I am beginning to suspect that San Francisco has the greatest concentration of Common Ravens of any city in the U.S.  Any subscribers to "CC" have evidence to the contrary?

I recently participated in a regional Raven and Crow census for a local Audubon group. 

The city of San Francisco was near the top of the survey areas in Raven density.  The survey routes covered areas with more traditional Raven habitat, including undeveloped coastal areas with steep cliffs.  There could be as many as thirty nesting pairs in this city with fewer than 48 square miles of area on the mainland.  Certainly the Raven population in San Francisco now approaches 100 birds, putting them far behind tourists and Western Gulls, but plentiful and vocal enough to seem ubiquitous. 

The Raven has become so much a part of outdoor San Francisco that they are now characters in a local newspaper cartoon strip called "Farley."  For the record the cartoon Raven couple are far better parents and wiser than most of the humans in the cartoon strip, especially national park rangers.  I have watched Ravens chase gulls from goodies on the beach, go dumpster diving, pick items from the shopping carts of homeless humans, patrol the pre-dawn streets on restaurant-rich streets, raid the nests of Rock Doves and generally become the Alpha creatures of the air.  It is usual that the first sound I hear outside our house in the morning will be either wind or a Raven's croak. 

Their most enjoyable pursuits are what I have called "wing-surfing."  The gang of un-mated Ravens that roost in Golden Gate Park spend much of their time along Ocean Beach, like any group of healthy teenagers, right? In any season— rain, sun or fog— when the Pacific winds are blowing strong and steady, you can often find them doing flight tricks, rolls, swoops and other aerials games as the wind allows them to take off, careen and land without a single wing flap.  They simply use their primary feathers, their broad tails and their inimitable flight skill to surf the strong winds.  Looks like a lot more fun than we could ever have skiing or skateboarding. 

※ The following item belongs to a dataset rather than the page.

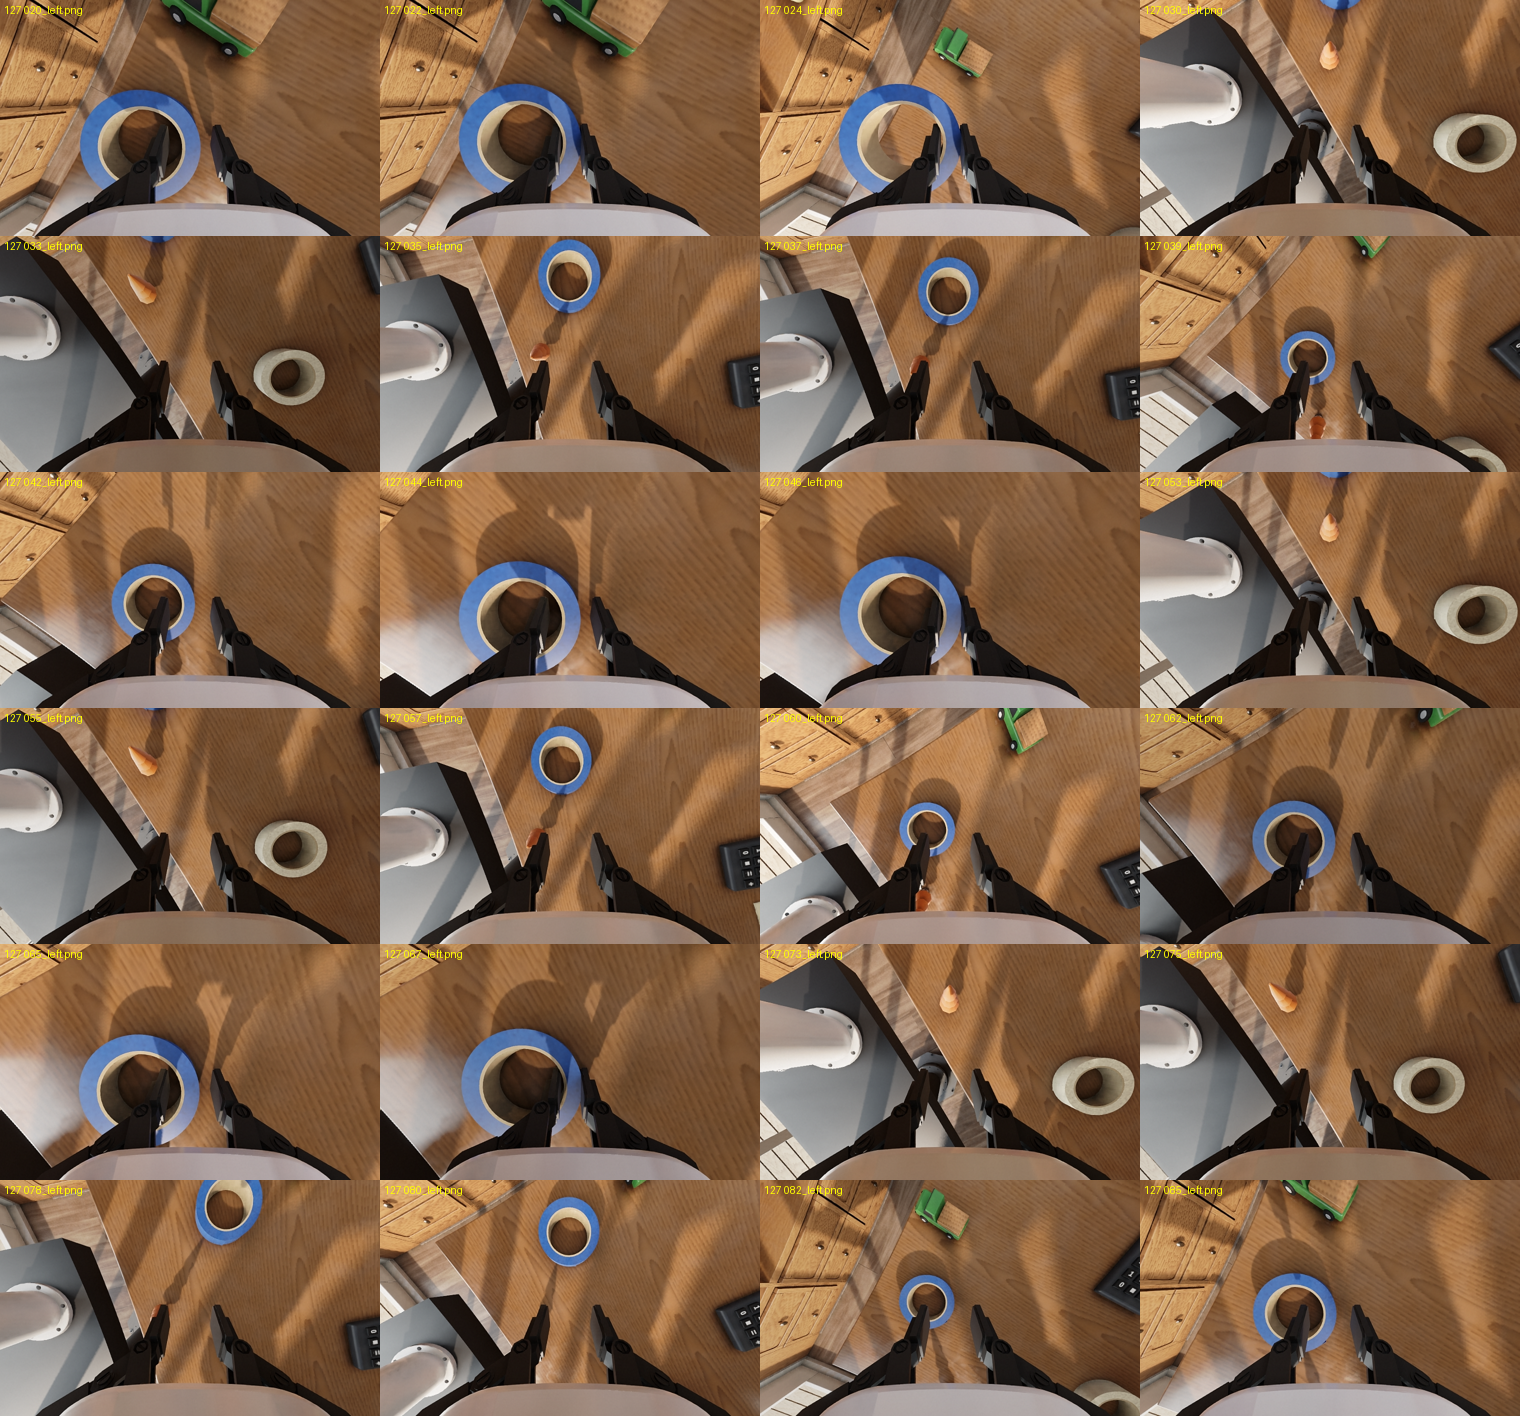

The return of the Raven is a tribute to their adaptability and some human social evolution.  A search of historical records shows Ravens were common in San Francisco in 1850.  But persecution and shooting had driven them out of the city by the 20th Century.  Neither Crow nor Raven was even mentioned in a 1930 book on birds of Golden Gate Park.  Keep in mind that park had an official hunter until after World War II.  That hunter's job was to shoot all hawks and corvids to protect smaller birds. 

A 1927 book on San Francisco area birds called them "now rare."  A 1944 book on California birds said more directly of the Raven, "now scarce or absent in all settled parts of the state.  The humanly traditional feeling of hostility against 'crows' includes also ravens, but it is weathered by that sagacious bird in amazing degree; there is little chance of extinction, despite its large size and conspicuousness of behavior and general aspect."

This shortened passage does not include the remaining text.